第二部分: 探討NCX (X=O, S) 和C2H2的反應機制,此反應分為五個不同路徑,其可能的產物為HCCO/HCCS+ HCN, HCCO/HCCS + HNC, HNCO/HNCS + C2H, HOCN/HSCN + C2H, HC2NCO/HC2NCS + H,分別表示為P1/P1s到P5/P5s。直接氫抓取反應有利於產生HNCO,而不是HOCN,但是在NCS反應,卻是HSCN比HNCS容易生成。有兩種不同的路徑產生中間物 oxazole/thiazole,但是兩種不同的路徑能障的高低在NCO和NCS反應卻相反。在高溫下,HNCO/HSCN + C2H的路徑,可能有利於進行。其它的產物路徑和實驗預測的相符合,先形成短生命週期的加合物 (adduct) NCO/NCS-C2H2,然後再快速的轉變成產物。

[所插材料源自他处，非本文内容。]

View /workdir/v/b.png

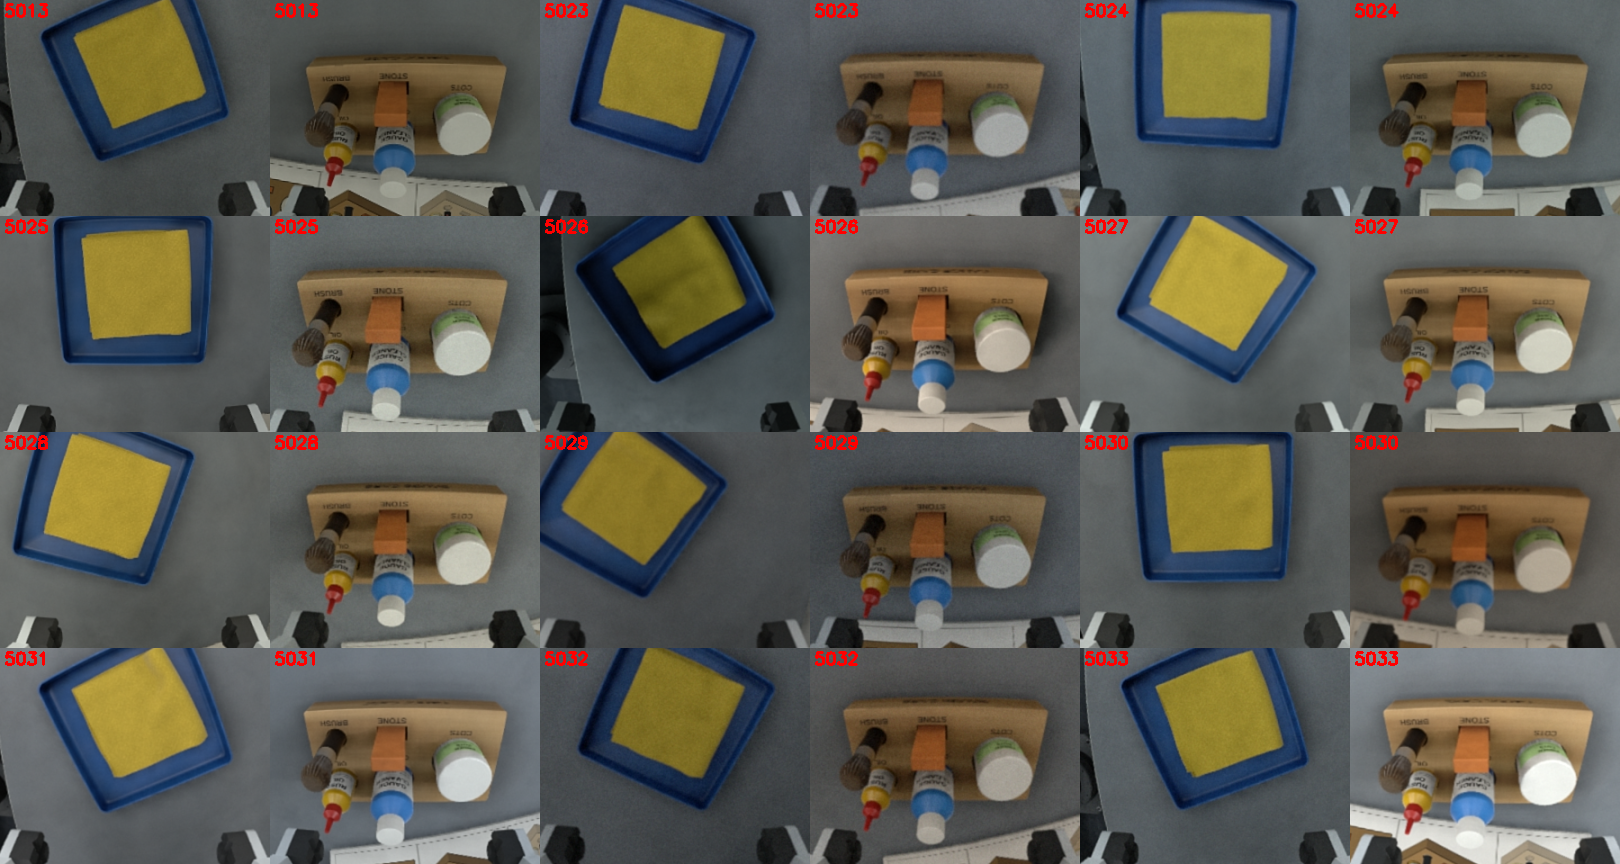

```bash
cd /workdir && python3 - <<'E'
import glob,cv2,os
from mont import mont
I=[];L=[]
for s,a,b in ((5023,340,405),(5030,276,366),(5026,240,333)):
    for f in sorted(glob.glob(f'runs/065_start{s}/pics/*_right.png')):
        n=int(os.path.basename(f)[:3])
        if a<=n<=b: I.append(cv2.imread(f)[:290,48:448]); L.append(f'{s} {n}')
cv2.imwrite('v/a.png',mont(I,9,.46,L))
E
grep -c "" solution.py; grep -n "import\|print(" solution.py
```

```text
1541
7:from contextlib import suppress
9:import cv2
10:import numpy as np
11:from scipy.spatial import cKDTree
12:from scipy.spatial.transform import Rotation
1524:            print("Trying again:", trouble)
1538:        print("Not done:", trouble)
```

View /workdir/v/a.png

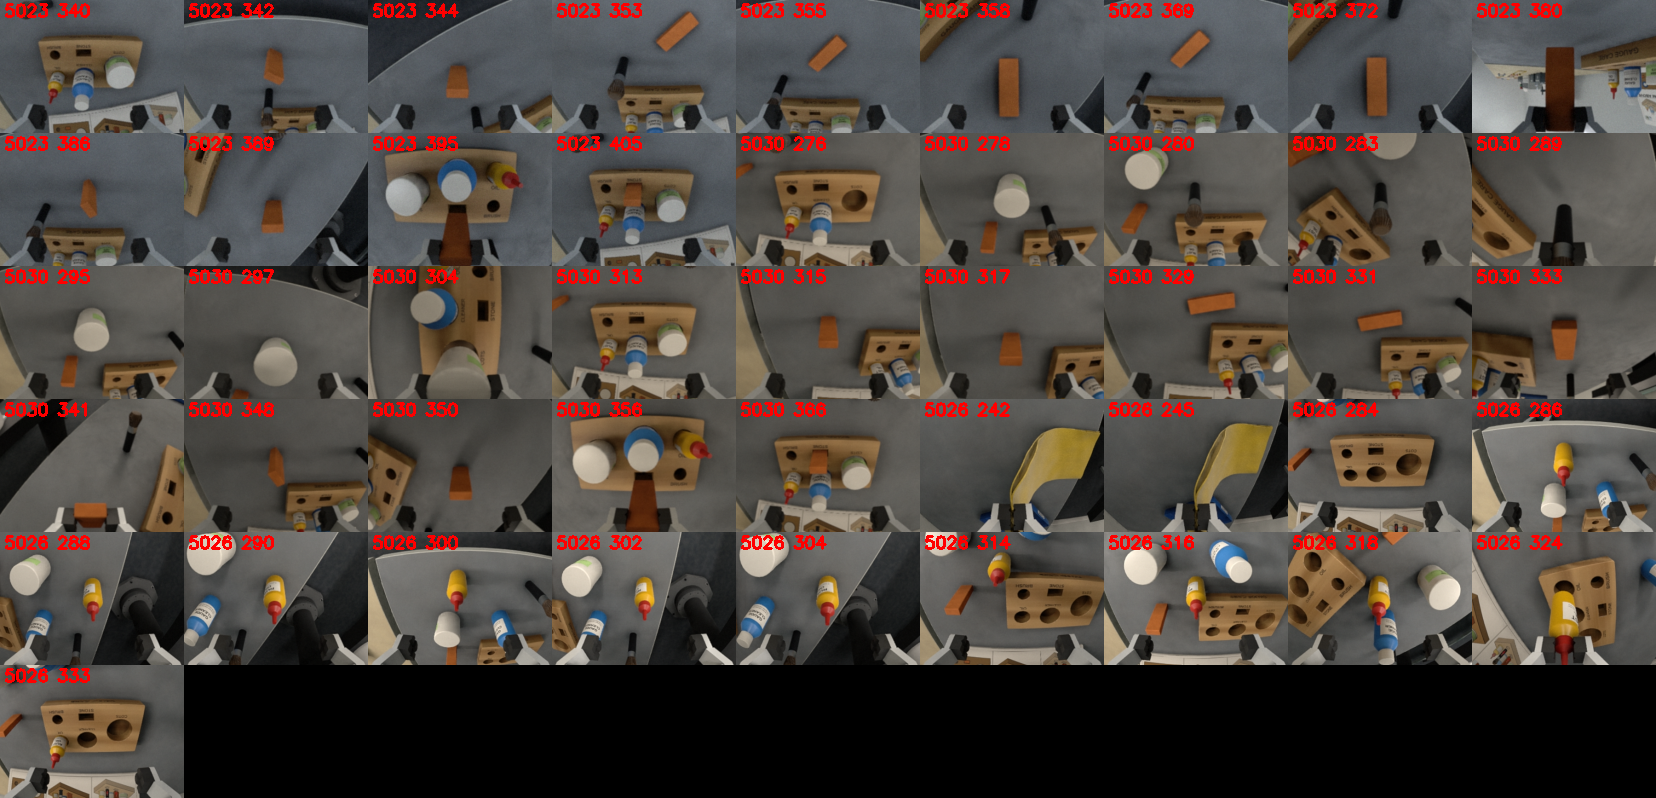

二. 研究有機分子成環的反應。此反應在有機合成或生物學上皆扮演重要的角色,我們藉由理論計算的方法來探討其可能的反應機制,及取代基改變對反應機制的影響。共分為兩個單元進行討論:
第一部分: 研究自由基NCO + RCCH (R= H, CH3, F, Cl, CN)的[3+2] 環加成反應,產生五員雜環oxazole。此環加成反應為異步(asynchronous)形成兩個鍵的機制,當乙炔上的其中一個氫替換成R基(R=CH3, F, Cl, CN),反應便有立體選擇性(regioselectivity)的問題。我們使用Fukui functions和HSAB的理論來解釋不同取代基的位置選擇性,所得到的結果和位能曲面圖上的能障相符合,除了F外。反應第一步為NCO上的N原子攻擊RCCH上未取代的碳原子,然後O原子再和另一個碳原子環起來,第一步能障 (uts1) 的大小為H > F > CN > Cl >CH3 > OH > NH2 ,第二步能障 (uts2) 的大小為H > Cl > CH3 > CN > OH > F > NH2。
第二部分: Enyne-allenes在allene末端以alkenyl取代(R2=CH2CH-)的環化反應,原則上具有四種可能的位置選擇反應。第一種環化模式—藉由C2-C6 鍵的生成,產生, π-雙自由基的五員環中間物2 (Scheme 1, Path A)。第二種環化模式為已知的Myers-Saito反應—藉由C2-C7新鍵的生成,產生, π-雙自由基的六員環中間物3 (Scheme 1, Path C)。第三種模式為分子內的Diels-Alder [4+2]環加成反應,形成雙環化合物4 (Scheme 1, Path B)。最後一種模式為分子內的[2+2]環加成反應,經由雙自由基(2)形成雙環化合物5 (Scheme 1, Path D)。取代基效應對enyne-allene是有影響的,不同取代基對以上所敘述的四種模式反應,分別以不同程度降低或升高能障,而有利於某種模式的進行,分別做詳細的討論。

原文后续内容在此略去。